Hukum mengusap jabirah
Bolehnya mengusap jabirah dalam wudu, mandi, atau tayamum, merupakan perkara yang disepakati oleh empat mazhab fikih: Hanafi, Maliki, Syafi'i, dan Hanbali. [5]
Di antara dalilnya adalah [6]:
Pertama: Diriwayatkan dari Ali bin Abi Thalib radhiyallahu 'anhu, dia berkata,
انكسرت إحدى زندي، فأمرني النبيُّ ﷺ أن أمسح على الجبائر
"Salah satu tulang bawahku patah, maka saya bertanya kepada Nabi ﷺ, dan beliau memerintahkan saya untuk mengusap jabirah." [7]

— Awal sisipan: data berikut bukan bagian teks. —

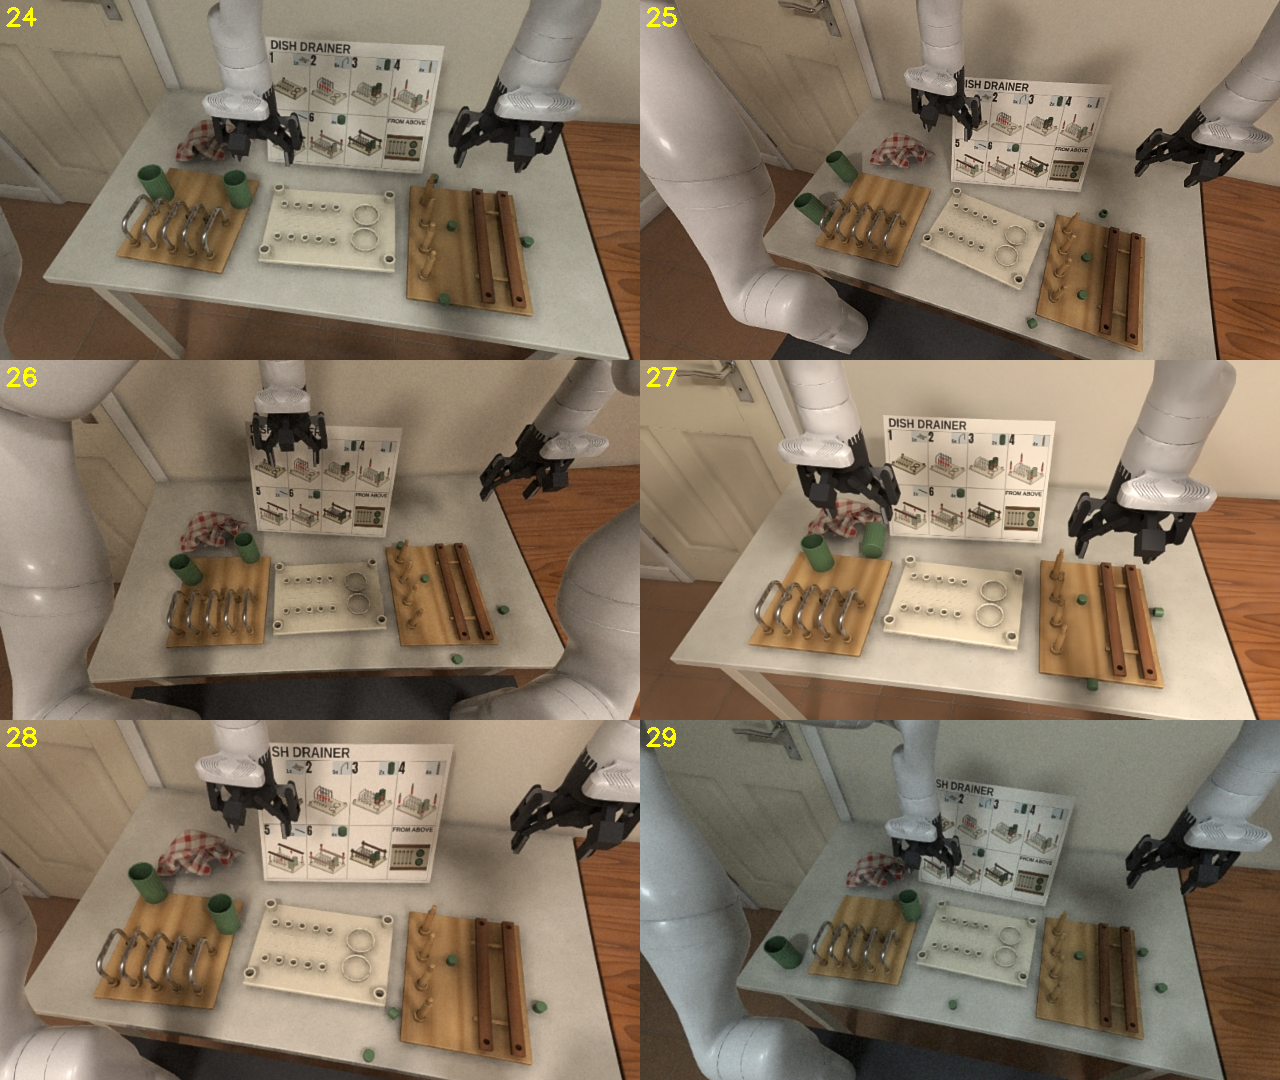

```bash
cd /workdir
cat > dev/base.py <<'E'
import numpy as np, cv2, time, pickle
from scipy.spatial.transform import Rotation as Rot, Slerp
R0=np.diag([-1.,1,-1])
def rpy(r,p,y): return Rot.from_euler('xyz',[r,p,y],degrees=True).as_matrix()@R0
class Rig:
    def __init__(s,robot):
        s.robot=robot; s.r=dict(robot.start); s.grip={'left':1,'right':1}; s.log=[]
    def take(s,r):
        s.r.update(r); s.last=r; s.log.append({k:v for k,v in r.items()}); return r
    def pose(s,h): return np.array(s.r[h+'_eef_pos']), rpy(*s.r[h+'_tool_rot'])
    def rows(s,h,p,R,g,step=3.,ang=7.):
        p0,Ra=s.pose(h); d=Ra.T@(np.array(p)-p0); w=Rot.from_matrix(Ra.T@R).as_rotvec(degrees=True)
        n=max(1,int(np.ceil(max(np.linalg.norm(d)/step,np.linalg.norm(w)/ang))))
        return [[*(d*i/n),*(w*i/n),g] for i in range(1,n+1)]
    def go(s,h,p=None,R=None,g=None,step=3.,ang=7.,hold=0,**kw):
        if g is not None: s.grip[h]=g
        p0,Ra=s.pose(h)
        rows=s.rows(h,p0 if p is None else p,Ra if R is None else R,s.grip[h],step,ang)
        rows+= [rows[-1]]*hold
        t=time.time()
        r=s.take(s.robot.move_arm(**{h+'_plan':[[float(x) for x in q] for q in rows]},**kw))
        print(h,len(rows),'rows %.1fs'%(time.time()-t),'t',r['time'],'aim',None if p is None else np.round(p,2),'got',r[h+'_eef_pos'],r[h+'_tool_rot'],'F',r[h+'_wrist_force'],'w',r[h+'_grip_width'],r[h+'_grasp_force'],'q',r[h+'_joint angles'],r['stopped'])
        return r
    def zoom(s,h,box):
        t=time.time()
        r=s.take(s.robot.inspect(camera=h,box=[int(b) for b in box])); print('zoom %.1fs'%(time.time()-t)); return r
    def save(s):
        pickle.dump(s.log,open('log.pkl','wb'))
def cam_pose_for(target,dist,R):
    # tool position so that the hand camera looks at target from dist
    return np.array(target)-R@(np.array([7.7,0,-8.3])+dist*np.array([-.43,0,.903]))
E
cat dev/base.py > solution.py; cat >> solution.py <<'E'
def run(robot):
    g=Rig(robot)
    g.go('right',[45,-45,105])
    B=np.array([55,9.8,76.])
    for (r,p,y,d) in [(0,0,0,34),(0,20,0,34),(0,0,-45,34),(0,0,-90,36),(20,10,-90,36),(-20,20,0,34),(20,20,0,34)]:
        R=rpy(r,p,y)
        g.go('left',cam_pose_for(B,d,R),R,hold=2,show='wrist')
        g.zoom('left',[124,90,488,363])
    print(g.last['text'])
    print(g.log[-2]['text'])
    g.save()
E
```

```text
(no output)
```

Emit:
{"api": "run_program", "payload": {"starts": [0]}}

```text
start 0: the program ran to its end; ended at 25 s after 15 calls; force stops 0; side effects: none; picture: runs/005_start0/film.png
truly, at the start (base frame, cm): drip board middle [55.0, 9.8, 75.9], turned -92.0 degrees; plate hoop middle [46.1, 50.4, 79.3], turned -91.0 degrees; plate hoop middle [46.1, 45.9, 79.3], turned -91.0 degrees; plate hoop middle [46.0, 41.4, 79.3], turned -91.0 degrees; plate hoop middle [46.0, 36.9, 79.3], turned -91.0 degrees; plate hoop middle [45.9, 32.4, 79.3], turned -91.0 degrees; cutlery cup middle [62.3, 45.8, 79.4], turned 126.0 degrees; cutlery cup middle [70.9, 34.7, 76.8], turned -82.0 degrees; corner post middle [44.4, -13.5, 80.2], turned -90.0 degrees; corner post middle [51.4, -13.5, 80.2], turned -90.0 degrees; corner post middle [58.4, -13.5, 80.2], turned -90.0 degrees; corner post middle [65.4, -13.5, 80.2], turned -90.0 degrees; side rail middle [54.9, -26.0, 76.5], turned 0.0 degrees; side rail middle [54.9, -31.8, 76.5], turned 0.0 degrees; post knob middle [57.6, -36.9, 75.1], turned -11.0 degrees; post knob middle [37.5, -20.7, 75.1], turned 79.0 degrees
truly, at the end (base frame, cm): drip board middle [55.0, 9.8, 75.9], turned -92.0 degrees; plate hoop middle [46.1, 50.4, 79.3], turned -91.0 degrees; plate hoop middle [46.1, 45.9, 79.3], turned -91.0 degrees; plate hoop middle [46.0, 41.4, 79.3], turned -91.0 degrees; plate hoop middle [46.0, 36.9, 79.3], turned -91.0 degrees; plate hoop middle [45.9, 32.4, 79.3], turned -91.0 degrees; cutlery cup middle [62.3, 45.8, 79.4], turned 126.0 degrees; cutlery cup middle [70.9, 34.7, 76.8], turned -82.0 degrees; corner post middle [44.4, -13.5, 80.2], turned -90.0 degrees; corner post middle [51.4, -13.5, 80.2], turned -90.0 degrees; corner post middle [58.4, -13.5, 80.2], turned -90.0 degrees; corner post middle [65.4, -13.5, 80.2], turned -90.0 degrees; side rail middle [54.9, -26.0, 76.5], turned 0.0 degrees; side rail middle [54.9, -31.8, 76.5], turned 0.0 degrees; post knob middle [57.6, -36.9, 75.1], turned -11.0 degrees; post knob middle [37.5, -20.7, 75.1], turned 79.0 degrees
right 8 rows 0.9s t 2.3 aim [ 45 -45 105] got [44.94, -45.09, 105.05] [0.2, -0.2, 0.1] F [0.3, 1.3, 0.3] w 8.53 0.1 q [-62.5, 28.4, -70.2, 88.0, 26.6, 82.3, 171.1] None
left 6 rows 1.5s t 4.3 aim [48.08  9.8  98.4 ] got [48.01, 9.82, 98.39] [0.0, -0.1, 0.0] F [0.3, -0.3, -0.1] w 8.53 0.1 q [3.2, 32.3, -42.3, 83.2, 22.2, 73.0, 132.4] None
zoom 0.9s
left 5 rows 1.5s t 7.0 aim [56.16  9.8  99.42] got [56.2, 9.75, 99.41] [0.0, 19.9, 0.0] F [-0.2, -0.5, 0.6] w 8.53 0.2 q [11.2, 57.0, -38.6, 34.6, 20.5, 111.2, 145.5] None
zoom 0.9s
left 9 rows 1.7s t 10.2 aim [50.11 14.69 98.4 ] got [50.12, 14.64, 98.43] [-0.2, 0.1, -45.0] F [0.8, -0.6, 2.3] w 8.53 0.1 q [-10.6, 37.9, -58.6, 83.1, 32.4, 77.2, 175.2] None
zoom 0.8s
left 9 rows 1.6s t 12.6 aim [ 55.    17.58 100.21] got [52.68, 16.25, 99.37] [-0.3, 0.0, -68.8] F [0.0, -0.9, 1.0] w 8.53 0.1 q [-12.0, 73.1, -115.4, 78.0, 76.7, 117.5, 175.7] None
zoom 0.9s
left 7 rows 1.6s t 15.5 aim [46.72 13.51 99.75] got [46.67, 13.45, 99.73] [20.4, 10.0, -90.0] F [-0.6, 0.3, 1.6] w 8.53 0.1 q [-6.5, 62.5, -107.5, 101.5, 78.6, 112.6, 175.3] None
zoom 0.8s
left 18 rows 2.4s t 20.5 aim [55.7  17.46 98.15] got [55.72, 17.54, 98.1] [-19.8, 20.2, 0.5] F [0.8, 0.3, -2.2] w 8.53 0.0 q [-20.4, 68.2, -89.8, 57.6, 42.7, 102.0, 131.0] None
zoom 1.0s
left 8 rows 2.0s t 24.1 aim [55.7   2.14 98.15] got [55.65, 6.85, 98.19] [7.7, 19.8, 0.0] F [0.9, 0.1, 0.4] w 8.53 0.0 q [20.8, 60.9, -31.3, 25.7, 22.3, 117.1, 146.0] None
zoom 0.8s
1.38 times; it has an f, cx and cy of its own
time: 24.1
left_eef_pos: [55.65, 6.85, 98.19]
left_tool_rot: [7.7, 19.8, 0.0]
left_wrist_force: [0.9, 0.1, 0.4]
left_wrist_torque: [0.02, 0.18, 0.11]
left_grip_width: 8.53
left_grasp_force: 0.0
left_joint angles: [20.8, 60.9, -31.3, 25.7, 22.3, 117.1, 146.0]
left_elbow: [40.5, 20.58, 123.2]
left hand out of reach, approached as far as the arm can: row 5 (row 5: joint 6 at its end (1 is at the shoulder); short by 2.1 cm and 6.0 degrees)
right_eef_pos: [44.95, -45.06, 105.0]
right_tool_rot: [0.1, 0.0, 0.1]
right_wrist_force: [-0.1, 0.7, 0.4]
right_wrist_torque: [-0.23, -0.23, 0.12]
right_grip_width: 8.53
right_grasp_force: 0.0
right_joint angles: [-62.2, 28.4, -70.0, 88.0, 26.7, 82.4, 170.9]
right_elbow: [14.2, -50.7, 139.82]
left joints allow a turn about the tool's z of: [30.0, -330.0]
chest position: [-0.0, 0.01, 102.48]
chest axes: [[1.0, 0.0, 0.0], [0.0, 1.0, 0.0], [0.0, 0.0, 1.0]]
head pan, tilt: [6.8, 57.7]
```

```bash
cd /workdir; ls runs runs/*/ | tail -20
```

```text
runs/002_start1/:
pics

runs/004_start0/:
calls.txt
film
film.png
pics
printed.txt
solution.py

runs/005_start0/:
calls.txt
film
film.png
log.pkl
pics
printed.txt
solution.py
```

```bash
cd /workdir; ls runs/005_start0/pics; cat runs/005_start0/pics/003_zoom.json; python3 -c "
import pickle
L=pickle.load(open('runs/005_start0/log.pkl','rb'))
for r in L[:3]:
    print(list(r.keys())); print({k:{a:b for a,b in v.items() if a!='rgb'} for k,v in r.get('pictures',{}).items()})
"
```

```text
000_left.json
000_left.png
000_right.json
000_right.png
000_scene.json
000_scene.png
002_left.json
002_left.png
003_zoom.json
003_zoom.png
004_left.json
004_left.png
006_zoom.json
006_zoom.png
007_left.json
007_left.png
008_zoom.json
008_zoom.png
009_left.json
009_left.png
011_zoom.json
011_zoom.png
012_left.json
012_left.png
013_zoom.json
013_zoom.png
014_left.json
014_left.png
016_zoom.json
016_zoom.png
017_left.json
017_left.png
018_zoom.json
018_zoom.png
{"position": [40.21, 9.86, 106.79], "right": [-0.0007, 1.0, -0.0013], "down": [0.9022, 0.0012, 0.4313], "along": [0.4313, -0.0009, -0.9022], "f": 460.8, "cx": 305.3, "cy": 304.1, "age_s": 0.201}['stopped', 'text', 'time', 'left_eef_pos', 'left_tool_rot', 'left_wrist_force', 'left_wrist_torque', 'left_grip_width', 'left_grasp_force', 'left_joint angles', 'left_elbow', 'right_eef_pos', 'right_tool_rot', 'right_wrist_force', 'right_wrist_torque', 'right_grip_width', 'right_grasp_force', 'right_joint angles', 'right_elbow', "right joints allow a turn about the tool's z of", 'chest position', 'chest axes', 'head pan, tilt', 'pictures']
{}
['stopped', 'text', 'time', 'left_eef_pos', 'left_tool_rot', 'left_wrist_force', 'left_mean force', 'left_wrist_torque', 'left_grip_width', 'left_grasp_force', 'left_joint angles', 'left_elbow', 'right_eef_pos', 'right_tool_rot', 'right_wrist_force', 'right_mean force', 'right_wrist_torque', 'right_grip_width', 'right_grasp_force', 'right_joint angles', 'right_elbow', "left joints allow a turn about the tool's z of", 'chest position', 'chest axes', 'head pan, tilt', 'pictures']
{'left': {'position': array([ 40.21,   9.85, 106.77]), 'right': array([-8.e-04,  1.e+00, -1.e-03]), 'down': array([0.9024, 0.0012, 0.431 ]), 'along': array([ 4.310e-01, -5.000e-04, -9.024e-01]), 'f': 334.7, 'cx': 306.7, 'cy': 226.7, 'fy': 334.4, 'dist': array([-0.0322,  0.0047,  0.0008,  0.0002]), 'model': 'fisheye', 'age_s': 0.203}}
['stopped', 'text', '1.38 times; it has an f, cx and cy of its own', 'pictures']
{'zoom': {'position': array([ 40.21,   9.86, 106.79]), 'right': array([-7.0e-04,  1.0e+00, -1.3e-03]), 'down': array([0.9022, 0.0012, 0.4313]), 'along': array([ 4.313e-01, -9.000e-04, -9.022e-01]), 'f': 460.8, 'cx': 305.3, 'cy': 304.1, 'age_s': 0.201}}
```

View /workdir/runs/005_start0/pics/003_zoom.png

Kedua: Diriwayatkan dari Jabir radhiyallahu 'anhu bahwa seorang pria terkena batu yang melukai kepalanya, kemudian ia mengalami mimpi basah. Lalu, ia bertanya kepada sahabat-sahabatnya, apakah ia mendapat keringanan untuk bertayamum. Mereka berkata, "Kami tidak menemukan keringanan untukmu, sedangkan kamu mampu menggunakan air." Maka, ia mandi dan meninggal. Maka, Nabi ﷺ bersabda,
قتلوه قتلهم الله. ألا سألوا إذا لم يعلموا فإنما شفاء العي السؤال إنما كان يكفيه أن يتيمم ويعصب
"Mereka membunuhnya. Semoga Allah membunuh mereka. Kenapa mereka tidak bertanya ketika mereka tidak mengetahui? Karena sesungguhnya obat dari ketidaktahuan adalah bertanya. Cukup baginya untuk bertayamum dan mengikat (lukanya)." [8]
Ketiga: Di antara dalil yang lain, dan ini merupakan yang paling kuat, yaitu kebutuhan mengharuskan untuk mengusap di atas jabirah. Karena melepasnya akan menyebabkan kesulitan dan menimbulkan bahaya. [9]
Syarat-syarat mengusap jabirah
Syarat diperbolehkannya mengusap jabirah adalah sebagai berikut [10]:
Pertama: Khawatir terjadi bahaya dengan melepasnya.
Kedua: Membasuh anggota tubuh yang sehat, tidak menyebabkan bahaya pada anggota yang cedera/sakit. Jika membasuhnya menyebabkan bahaya, maka pendapat yang benar adalah mengusap anggota tubuh yang sehat tersebut. (Lihat pembahasan tentang "cara mengusap jabirah" di bawah.)